Le coup de gueule a été entendu. Un mois après avoir écrit à Bruno Le Maire puis regretté, lors de ses vœux, que « le cadre du dialogue ne soit pas satisfaisant avec Bercy » et même « quasiment au point mort », le président (LR) des Intercommunalités de France a été reçu par le ministre de l'Economie, des Finances et de la Souveraineté industrielle et numérique.

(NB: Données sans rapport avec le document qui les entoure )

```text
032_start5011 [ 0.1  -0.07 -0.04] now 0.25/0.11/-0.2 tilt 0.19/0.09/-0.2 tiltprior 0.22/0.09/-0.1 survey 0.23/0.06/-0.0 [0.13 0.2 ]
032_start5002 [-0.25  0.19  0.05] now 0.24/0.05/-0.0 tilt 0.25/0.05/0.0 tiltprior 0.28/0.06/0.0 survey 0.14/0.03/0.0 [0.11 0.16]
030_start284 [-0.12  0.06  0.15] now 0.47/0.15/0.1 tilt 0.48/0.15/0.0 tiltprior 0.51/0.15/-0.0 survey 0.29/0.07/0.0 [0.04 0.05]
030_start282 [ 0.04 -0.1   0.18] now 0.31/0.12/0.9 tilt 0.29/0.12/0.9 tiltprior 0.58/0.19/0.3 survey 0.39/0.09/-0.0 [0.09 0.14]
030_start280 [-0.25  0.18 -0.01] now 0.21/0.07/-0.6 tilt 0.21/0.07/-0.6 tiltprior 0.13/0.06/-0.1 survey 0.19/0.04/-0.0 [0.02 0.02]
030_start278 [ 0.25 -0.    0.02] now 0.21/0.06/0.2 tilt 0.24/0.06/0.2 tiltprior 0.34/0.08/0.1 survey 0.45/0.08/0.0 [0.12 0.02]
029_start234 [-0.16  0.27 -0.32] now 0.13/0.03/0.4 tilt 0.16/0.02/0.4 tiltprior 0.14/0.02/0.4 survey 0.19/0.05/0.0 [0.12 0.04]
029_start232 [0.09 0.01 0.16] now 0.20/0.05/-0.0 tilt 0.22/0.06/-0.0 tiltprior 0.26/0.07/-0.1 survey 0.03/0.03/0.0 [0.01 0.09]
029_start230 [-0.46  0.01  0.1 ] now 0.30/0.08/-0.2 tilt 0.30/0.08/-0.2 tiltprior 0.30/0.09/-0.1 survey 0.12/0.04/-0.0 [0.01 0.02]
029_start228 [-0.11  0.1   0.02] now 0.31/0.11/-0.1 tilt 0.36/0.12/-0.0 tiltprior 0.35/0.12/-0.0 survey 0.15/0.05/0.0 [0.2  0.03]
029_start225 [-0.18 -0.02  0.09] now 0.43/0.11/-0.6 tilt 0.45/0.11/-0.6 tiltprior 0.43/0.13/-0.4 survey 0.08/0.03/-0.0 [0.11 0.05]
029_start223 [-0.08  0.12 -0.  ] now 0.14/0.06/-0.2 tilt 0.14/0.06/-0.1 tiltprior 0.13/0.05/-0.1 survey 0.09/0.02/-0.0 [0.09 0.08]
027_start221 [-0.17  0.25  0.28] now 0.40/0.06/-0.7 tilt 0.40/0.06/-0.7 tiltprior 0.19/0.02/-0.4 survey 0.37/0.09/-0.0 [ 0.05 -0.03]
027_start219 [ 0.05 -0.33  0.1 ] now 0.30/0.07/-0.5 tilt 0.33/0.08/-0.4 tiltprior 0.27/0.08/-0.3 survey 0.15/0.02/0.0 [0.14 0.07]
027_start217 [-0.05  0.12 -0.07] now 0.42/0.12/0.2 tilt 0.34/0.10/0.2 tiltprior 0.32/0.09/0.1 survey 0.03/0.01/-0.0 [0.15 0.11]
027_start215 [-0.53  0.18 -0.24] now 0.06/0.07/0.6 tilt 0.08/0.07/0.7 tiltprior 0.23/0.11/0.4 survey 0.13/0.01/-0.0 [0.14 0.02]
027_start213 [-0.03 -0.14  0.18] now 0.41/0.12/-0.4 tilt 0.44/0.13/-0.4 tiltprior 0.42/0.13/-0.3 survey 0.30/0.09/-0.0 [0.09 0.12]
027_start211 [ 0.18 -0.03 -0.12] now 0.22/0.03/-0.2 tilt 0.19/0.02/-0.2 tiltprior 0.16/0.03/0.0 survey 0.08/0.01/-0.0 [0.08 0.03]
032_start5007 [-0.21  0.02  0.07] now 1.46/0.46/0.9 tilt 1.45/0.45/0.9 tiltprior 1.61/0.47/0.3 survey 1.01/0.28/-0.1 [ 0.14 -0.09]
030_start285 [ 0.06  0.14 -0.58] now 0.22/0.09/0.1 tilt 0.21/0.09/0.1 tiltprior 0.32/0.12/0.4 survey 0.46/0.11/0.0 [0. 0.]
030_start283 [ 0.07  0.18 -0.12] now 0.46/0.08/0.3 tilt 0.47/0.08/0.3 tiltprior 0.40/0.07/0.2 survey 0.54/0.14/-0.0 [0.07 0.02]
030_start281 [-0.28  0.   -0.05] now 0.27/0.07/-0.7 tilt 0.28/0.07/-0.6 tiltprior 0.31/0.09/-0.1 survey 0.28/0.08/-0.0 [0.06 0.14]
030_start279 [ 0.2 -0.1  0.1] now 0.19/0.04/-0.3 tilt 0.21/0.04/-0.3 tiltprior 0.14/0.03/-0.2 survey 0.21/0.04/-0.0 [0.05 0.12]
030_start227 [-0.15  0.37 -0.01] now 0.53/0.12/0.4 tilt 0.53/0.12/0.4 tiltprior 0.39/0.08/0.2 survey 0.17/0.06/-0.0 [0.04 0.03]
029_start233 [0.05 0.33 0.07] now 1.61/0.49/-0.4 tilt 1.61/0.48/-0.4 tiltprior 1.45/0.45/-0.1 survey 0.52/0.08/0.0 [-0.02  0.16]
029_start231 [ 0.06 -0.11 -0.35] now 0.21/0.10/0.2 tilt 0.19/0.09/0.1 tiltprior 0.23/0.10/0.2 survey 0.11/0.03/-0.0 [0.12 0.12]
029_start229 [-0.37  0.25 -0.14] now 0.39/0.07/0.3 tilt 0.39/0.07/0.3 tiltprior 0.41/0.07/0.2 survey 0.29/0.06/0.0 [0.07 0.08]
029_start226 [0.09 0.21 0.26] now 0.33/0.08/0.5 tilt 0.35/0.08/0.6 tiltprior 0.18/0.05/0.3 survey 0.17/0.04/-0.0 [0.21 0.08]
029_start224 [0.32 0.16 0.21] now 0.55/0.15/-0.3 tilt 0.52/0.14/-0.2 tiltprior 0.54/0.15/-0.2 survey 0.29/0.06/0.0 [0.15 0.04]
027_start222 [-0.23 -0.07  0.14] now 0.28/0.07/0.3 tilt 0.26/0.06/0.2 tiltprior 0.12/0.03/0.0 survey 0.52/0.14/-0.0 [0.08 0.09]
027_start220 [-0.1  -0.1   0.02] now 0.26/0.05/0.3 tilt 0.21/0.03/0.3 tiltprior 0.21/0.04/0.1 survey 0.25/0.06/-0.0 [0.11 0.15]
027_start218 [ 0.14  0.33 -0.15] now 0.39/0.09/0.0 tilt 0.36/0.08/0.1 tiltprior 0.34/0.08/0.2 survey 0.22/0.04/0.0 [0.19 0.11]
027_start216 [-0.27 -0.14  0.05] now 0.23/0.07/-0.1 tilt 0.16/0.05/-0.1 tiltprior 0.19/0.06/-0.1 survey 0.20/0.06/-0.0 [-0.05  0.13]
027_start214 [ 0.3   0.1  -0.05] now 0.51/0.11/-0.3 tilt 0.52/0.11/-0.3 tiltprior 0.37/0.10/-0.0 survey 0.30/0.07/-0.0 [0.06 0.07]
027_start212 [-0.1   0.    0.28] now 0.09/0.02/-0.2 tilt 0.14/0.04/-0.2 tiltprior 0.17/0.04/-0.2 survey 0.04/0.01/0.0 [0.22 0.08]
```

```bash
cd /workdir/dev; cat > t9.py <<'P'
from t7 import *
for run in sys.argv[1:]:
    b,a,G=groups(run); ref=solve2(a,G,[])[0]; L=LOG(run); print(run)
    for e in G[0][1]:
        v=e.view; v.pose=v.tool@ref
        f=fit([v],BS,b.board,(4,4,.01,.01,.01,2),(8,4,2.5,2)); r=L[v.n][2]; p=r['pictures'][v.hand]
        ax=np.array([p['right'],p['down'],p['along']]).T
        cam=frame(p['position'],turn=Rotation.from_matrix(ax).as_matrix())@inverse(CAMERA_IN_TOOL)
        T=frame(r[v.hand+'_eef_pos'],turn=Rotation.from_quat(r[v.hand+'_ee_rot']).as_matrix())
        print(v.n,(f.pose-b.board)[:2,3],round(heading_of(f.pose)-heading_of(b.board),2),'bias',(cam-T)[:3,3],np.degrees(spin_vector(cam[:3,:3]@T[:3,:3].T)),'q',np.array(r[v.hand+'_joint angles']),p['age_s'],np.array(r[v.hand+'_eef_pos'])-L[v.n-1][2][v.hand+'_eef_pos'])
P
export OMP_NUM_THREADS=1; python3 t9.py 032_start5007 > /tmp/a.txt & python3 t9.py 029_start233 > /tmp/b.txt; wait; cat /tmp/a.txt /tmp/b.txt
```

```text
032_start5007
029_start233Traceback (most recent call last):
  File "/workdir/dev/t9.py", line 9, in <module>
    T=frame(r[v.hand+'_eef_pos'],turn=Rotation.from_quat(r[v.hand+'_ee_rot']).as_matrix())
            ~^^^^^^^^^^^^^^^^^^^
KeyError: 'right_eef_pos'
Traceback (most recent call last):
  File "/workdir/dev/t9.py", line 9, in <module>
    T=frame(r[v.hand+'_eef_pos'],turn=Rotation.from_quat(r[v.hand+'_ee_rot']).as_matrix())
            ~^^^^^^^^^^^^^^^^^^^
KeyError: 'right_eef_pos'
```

En compagnie de son président délégué (PS) Sébastien Miossec, Sébastien Martin est venu présenter leur contribution de dix-huit pages au projet de loi sur l'industrie verte.
Ce texte gouvernemental annoncé début janvier par le locataire de Bercy a vocation « à accélérer les processus d'autorisation des nouveaux sites industriels, à favoriser la commande publique nationale, à financer l'innovation industrielle avec France 2030, à réorienter l'épargne et à créer un environnement fiscal plus attractif pour l'industrie verte ». Il devrait arriver en Conseil des ministres en juin prochain et au Parlement dans la foulée.
Sous la houlette du président Renaissance de la commission des affaires économiques, Guillaume Kasbarian, cinq groupes de travail ont été constitués : « Transformer la fiscalité pour faire grandir l'industrie verte », « ouvrir des usines, réhabiliter des friches, mettre à disposition des terrains », « produire, commander, acheter en France », « financer l'industrie verte en France » et « former aux métiers de l'industrie verte ». Ils sont co-pilotés par un député de la majorité accompagné d'un chef d'entreprise ou d'un maire président d'un établissement public.
Les élus locaux et Bercy enfin sur la même longueur d'onde ?
Sauf qu'initialement, les présidents d'intercommunalité n'avaient pas été associés à la démarche, malgré leur compétence de développement économique et en dépit du co-pilotage avec l'Etat du programme « Territoires d'industrie ». En janvier 2023, la ministre des Collectivités territoriales affirmait que plus de 2 milliards d'euros étaient engagés dans près de 542 intercommunalités. Ces dernières soutiennent également le programme d'investissement « France 2030 » lancé par le président Macron à l'automne 2021.
Désormais, les élus locaux et Bercy semblent sur la même longueur d'onde. Lors d'un brief téléphonique organisé le 22 février dernier, le ministère de l'Economie, des Finances et de la Souveraineté industrielle et numérique a, principalement, communiqué sur « un choc de simplification sur l'autorisation et l'extension des usines ».
« Dans les faits, il faut en moyenne 18 mois en France contre 9 mois en Allemagne », précisait-on à la demande de La Tribune, promettant « un travail managérial et culturel à faire en interne dans tout l'appareil d'Etat pour aller le plus vite possible ».
Un processus dans le viseur de l'exécutif et des élus locaux
Bercy reconnaissait encore l'écueil d'une procédure dite « en série », avec plusieurs intervenants : l'administration, l'enquête publique... et affirmait réfléchir « à la meilleure manière de préserver l'aspect environnemental [du processus] tout en simplifiant, en accélérant et même en approfondissant cette dimension ». « Nous prenons chaque brique et nous regardons ce qui peut être optimisé », insistait-on.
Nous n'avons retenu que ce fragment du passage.